Question

A body of mass $5\;kg$ under the action of constant force $\vec{F} = F_X\hat{i}+F_y\hat{j}$ has a velocity at $t=0\;s$ as $\vec{v}=(6\hat{i} – 2\hat{j})\;ms^{-1}$ and at $t=10\;s$ as $\vec{v} = 6\hat{j}\;ms^{-1}$. The force $\vec{F}$ is:
A. $(-3\hat{i}+4\hat{j})\;N$
B. $(-\dfrac{3}{5}\hat{i}+\dfrac{4}{5}\hat{j})\;N$
C. $(3\hat{i}-4\hat{j})\;N$
D. $(\dfrac{3}{5}\hat{i}-\dfrac{4}{5}\hat{j})\;N$

Answer 1

Recall that the force acting on a body executing kinematic motion can be given by the acceleration of motion experienced by the mass of the body.
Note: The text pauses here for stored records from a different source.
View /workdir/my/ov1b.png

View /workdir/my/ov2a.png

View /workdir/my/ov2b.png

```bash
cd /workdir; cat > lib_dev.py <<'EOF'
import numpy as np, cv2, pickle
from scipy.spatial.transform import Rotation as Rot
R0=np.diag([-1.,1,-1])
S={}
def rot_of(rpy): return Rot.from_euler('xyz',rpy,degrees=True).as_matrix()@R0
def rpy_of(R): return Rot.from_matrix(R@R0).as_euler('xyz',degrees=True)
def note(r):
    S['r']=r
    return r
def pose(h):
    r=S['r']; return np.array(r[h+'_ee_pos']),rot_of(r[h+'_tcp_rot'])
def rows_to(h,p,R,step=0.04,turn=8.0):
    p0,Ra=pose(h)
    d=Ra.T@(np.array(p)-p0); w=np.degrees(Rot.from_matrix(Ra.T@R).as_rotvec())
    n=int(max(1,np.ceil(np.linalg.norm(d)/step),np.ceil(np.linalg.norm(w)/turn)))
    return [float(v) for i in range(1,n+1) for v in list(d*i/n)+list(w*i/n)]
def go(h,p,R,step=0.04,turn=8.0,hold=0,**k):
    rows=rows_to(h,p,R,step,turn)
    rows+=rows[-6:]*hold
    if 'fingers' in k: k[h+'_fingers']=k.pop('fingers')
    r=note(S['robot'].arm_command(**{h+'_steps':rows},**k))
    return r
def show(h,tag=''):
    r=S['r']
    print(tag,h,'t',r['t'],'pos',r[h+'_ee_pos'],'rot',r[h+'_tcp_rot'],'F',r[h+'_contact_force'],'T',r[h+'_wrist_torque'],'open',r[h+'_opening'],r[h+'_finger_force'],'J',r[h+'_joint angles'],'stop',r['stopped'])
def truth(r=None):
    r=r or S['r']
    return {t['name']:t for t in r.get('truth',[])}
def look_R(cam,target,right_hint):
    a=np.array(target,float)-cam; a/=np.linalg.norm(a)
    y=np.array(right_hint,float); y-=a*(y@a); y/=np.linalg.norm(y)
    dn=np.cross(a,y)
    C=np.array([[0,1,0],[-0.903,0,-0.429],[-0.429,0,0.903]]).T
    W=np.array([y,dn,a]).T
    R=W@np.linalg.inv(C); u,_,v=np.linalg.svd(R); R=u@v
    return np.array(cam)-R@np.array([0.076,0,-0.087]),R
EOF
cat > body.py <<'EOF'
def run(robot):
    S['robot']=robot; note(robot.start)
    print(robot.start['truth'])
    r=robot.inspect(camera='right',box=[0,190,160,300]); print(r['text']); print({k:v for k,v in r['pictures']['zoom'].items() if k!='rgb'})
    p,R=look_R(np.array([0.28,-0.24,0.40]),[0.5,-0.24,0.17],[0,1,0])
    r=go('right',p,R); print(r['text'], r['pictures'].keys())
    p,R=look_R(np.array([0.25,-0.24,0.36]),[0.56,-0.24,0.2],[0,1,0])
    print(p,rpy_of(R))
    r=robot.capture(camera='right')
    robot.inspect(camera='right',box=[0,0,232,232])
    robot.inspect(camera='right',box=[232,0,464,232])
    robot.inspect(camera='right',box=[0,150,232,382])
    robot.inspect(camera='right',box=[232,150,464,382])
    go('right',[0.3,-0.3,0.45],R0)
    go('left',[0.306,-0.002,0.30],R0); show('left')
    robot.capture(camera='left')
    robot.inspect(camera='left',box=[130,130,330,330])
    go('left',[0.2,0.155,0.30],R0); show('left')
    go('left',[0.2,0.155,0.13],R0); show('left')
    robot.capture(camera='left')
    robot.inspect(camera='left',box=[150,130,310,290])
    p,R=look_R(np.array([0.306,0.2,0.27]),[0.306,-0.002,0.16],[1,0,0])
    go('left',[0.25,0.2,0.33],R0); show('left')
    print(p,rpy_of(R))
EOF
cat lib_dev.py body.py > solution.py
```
To this end, determine the acceleration of the body in question since we know that it is nothing but the rate of change of velocity. Following this, use the definition of force that we have established before to calculate the constant force that the body is subjected to.

Formula used:
Force $\Rightarrow \vec{F} = \dfrac{m\Delta \vec{v}}{t}$

Complete step-by-step answer:
Let us begin by listing out all that is given to us.
We have the mass of the body $m = 5\;kg$
The initial velocity of the body is given to be $\vec{u}=(6\hat{i} – 2\hat{j})\;ms^{-1}$
The final velocity of the body is given to be $\vec{v} = 6\hat{j}\;ms^{-1}$, that the body achieves in time $t=10\;s$
Now, we know that the force acting on a body in kinematic motion can be given as:
$\vec{F} = m\vec{a}$
Since acceleration $\vec{a}$ is the rate of change of velocity, its expression can be obtained from the kinematic equation of motion:
$\vec{v} = \vec{u}+\vec{a}t \Rightarrow \vec{a} = \dfrac{\vec{v}-\vec{u}}{t}$
$\Rightarrow \vec{F} = \dfrac{m\Delta \vec{v}}{t}$
$\Rightarrow \vec{F} = \dfrac{5 \times [(6\hat{j}) – (6\hat{i} – 2\hat{j})]}{10}$
$\Rightarrow \vec{F} = \dfrac{1}{2}.(-6\hat{i}+8\hat{j})$
$\Rightarrow \vec{F} = -3\hat{i} +4\hat{j}\;N$
Therefore, the correct choice would be A. $-3\hat{i} +4\hat{j}\;N$

So, the correct answer is “Option A”.

Note: Remember to always constrain computations to directionally similar vectors only. We saw that the initial velocity was specified in $\hat{i}$ and $\hat{j}$ directions while the final velocity was specified only in the $\hat{j}$ direction, which means that it possessed no velocity in the $\hat{i}$ direction, which we take to be null. Thus while finding out the difference we consider only the corresponding velocity component in that specific direction of velocity. The same applies to any sort of calculations that need to be carried out in unit vector forms.